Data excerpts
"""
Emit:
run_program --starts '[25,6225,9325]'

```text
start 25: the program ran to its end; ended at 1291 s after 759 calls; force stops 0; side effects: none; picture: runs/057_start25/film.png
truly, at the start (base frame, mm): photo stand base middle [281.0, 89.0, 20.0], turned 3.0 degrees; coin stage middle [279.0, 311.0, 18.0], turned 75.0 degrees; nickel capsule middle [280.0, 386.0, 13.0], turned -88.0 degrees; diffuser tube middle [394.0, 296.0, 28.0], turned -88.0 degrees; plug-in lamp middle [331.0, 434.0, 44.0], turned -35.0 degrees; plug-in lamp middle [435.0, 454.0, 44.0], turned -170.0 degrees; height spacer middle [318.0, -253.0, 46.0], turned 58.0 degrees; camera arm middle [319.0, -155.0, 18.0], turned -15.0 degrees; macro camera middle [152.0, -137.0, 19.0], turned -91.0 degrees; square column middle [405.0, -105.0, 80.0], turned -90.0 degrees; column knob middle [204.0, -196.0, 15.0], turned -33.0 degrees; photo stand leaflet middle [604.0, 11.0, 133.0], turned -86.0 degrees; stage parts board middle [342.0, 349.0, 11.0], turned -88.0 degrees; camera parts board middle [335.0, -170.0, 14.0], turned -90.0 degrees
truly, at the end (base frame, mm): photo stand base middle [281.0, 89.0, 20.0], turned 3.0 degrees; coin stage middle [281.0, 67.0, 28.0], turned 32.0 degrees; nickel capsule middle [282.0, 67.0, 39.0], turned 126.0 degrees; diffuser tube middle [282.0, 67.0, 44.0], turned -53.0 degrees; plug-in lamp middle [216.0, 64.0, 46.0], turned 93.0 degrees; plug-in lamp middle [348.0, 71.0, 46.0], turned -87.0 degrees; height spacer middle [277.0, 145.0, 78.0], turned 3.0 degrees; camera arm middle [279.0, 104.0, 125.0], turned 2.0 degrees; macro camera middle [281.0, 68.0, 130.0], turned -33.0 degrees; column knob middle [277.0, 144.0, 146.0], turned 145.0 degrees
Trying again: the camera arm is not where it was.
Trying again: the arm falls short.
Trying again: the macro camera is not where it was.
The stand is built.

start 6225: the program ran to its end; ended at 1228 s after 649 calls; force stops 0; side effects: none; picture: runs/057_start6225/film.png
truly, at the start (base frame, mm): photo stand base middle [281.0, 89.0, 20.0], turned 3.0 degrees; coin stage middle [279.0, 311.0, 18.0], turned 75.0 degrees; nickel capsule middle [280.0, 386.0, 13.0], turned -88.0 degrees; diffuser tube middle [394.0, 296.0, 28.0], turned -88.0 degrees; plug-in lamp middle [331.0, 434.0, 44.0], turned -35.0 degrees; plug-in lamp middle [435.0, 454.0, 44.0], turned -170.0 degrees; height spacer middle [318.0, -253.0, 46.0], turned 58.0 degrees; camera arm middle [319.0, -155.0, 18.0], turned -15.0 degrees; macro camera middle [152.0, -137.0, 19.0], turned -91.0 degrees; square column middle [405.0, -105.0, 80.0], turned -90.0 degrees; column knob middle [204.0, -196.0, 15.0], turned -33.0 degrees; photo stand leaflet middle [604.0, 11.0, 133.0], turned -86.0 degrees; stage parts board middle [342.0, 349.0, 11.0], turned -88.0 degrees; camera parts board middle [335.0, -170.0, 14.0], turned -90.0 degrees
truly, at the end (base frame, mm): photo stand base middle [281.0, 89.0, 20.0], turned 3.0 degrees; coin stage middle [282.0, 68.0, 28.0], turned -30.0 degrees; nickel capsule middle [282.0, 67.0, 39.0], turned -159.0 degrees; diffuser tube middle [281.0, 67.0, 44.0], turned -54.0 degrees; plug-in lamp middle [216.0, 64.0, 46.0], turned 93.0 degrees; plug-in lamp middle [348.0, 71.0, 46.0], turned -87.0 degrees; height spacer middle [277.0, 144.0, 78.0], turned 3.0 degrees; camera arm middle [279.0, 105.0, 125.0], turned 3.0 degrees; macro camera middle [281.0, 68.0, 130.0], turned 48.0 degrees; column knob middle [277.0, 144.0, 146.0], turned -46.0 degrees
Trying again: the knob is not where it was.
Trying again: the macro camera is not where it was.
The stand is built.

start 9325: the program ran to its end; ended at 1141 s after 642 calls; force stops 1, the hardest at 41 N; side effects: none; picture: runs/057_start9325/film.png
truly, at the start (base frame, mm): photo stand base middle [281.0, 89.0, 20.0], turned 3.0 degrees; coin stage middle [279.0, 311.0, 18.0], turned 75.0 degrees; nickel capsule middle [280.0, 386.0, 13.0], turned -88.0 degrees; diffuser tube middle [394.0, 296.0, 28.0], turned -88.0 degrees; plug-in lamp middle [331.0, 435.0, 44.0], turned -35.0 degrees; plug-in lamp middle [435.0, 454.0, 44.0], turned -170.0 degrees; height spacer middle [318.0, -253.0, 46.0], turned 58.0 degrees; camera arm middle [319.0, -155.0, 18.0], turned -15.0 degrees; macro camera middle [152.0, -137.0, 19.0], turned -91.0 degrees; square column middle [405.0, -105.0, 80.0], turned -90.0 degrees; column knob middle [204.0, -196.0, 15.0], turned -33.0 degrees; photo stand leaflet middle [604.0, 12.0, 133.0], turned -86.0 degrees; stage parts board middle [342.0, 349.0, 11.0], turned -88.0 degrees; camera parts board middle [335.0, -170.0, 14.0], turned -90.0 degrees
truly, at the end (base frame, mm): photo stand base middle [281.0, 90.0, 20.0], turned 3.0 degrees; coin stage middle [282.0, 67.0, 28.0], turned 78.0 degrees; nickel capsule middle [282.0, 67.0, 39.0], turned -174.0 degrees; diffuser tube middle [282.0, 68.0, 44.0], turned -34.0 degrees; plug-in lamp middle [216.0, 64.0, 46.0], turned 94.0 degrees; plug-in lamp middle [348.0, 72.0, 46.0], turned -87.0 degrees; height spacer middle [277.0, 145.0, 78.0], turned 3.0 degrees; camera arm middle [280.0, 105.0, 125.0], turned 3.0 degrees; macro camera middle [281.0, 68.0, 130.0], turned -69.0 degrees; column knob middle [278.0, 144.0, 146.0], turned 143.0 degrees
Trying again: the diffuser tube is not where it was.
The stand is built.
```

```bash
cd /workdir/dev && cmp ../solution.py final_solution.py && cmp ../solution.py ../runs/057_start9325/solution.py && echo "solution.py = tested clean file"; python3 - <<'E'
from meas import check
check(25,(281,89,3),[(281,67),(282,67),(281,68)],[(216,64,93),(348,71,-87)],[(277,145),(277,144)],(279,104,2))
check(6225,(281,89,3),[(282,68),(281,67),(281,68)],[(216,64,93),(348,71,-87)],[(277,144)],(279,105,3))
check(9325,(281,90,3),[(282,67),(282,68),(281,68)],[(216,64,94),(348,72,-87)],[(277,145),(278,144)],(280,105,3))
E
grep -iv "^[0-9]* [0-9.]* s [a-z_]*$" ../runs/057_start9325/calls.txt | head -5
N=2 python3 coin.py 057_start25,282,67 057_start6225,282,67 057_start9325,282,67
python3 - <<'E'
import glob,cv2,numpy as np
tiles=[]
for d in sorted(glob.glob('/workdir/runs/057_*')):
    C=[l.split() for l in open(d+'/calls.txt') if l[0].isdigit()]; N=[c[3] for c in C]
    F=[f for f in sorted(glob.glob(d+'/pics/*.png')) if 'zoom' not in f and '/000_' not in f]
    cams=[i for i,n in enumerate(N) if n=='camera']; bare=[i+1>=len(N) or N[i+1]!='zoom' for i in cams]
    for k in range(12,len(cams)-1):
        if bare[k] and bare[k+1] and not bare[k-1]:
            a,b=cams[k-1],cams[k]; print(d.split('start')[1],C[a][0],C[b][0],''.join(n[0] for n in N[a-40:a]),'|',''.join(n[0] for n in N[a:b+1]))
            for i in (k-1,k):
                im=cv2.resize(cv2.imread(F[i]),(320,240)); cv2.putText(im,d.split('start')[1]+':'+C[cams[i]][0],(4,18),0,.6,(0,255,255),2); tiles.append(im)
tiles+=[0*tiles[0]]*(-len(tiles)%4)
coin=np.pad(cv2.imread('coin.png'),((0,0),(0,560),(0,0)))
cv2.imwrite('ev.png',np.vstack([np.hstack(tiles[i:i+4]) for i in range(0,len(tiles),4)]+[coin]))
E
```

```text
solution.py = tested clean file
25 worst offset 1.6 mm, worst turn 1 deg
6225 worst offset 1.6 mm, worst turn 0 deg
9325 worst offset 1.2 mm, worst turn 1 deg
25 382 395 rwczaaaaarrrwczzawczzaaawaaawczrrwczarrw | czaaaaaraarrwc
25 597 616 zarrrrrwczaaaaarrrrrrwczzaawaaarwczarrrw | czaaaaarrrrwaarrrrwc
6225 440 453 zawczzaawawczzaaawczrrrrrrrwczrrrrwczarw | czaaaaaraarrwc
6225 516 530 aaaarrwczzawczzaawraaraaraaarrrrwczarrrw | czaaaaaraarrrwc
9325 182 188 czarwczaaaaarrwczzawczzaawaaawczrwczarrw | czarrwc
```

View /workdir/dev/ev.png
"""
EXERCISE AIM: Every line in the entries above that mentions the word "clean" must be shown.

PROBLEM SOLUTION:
cd /workdir/dev && cmp ../solution.py final_solution.py && cmp ../solution.py ../runs/057_start9325/solution.py && echo "solution.py = tested clean file"; python3 - <<'E'
solution.py = tested clean file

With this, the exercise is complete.